Le ministre de l’Information de la Tanzanie, Jerry Silaa, a confirmé le blocage du réseau social X dans une déclaration à la chaîne de télévision publique, mercredi 4 juin. Comme par hasard, ce verrouillage intervient à quelques semaines des élections. Les restrictions d’accès à X décretées par le gouvernement tanzanien, ravivent les inquiétudes de la société civile qui redoute un recul des libertés à l’approche des eléctions générales
Les autorités ont défendu leur décision en accusant l’ex-Twitter de diffuser du «contenu sexuel explicite, y compris du contenu pornographique entre personnes de même sexe,» en violation des directives nationales d’éthique en vigueur. En réalité, l’objectif est de géner l’opposition à faire campagne.
L’annonce est intervenue alors que les limitations d’accès au réseau X étaient déjà largement en place. Le gouvernement a également lié cette suspension à une série de cyberattaques ayant compromis plusieurs comptes officiels- dont ceux de la police nationale et de l’administration fiscale- qui ont ensuite été utilisés pour diffuser des images pornographiques et de fausses informations, notamment une rumeur sur la mort de la présidente Samia Suluhu Hassan.
Le blocage de X s’inscrit dans une démarche plus large de contrôle des plateformes numériques, selon M. Silaa qui a reconnu que certains contenus sur YouTube avaient également été rendus inaccessibles, présentant ces mesures comme un moyen de « protéger les consommateurs.»
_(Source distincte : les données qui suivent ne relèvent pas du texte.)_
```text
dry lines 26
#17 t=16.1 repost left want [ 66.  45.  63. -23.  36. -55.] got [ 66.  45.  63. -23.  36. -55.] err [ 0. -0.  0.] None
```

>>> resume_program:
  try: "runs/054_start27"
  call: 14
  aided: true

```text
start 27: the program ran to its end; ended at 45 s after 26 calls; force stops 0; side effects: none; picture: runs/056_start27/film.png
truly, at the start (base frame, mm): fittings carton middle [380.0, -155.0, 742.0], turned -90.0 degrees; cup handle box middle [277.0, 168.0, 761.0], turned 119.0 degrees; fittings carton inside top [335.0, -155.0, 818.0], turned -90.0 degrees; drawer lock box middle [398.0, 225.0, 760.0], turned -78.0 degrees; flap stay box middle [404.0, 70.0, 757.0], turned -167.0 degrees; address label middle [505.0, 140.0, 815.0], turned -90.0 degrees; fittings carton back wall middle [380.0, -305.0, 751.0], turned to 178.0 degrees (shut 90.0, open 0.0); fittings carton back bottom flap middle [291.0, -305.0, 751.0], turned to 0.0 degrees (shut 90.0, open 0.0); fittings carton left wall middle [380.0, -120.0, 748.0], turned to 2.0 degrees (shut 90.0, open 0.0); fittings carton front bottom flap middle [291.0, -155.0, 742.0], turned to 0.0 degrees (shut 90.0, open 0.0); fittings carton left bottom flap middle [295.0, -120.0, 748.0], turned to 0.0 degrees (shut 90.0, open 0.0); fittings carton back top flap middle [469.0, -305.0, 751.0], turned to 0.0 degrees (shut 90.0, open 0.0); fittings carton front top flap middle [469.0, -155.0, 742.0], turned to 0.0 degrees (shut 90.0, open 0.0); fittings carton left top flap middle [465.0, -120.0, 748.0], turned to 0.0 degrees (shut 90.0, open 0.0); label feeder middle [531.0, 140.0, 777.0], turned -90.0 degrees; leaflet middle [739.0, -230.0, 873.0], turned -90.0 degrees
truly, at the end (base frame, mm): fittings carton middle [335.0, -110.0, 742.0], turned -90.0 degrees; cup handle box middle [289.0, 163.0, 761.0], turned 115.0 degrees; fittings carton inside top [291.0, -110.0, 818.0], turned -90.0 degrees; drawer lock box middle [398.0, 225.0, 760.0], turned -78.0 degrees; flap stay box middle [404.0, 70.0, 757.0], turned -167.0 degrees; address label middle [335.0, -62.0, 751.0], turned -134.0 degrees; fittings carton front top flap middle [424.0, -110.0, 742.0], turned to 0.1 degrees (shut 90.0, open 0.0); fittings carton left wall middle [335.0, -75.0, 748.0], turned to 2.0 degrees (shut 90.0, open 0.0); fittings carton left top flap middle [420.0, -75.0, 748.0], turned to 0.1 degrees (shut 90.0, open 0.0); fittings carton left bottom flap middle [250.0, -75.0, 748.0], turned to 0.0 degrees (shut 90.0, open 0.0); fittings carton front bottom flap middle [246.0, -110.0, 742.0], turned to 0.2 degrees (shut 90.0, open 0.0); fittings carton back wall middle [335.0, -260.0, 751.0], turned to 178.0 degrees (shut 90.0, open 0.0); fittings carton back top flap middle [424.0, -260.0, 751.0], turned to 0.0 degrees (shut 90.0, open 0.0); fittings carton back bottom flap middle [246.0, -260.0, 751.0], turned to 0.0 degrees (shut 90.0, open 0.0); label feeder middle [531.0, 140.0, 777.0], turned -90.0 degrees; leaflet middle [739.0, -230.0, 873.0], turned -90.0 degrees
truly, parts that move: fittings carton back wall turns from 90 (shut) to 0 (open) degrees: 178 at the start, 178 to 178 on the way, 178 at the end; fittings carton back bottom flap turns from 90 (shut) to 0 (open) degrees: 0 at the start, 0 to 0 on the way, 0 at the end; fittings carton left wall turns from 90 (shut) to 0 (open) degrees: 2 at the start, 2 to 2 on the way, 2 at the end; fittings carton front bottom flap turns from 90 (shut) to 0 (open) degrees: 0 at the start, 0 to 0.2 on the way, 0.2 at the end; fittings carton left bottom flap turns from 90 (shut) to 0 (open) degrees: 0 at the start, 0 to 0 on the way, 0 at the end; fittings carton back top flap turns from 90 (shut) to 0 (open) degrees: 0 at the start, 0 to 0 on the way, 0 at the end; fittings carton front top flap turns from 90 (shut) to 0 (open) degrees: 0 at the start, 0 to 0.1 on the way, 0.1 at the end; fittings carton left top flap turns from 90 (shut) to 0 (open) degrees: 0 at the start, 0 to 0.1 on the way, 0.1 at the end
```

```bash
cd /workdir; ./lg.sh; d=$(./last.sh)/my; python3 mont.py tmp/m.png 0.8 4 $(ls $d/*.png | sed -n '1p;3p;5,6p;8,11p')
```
D’après le Centre juridique et des droits de l’homme (LHRC), une ONG tanzanienne, la non-disponibilité d’autres applications comme Clubhouse et Telegram suggère plutôt une stratégie plus vaste de filtrage d’Internet.
Cette manœuvre gouvernementale soulève des préoccupations majeures concernant la liberté d’expression et l’accès à l’information en Tanzanie. Le LHRC a qualifié l’action du ministre de « modèle inquiétant de répression numérique », rappelant un précédent où les plateformes de médias sociaux avaient connu une fermeture similaire lors des élections de 2020.
La présidente Samia Suluhu Hassan, qui se prépare à briguer un premier mandat électif après avoir succédé à John Magufuli en 2021, est accusée par ses détracteurs de dérives autoritaires.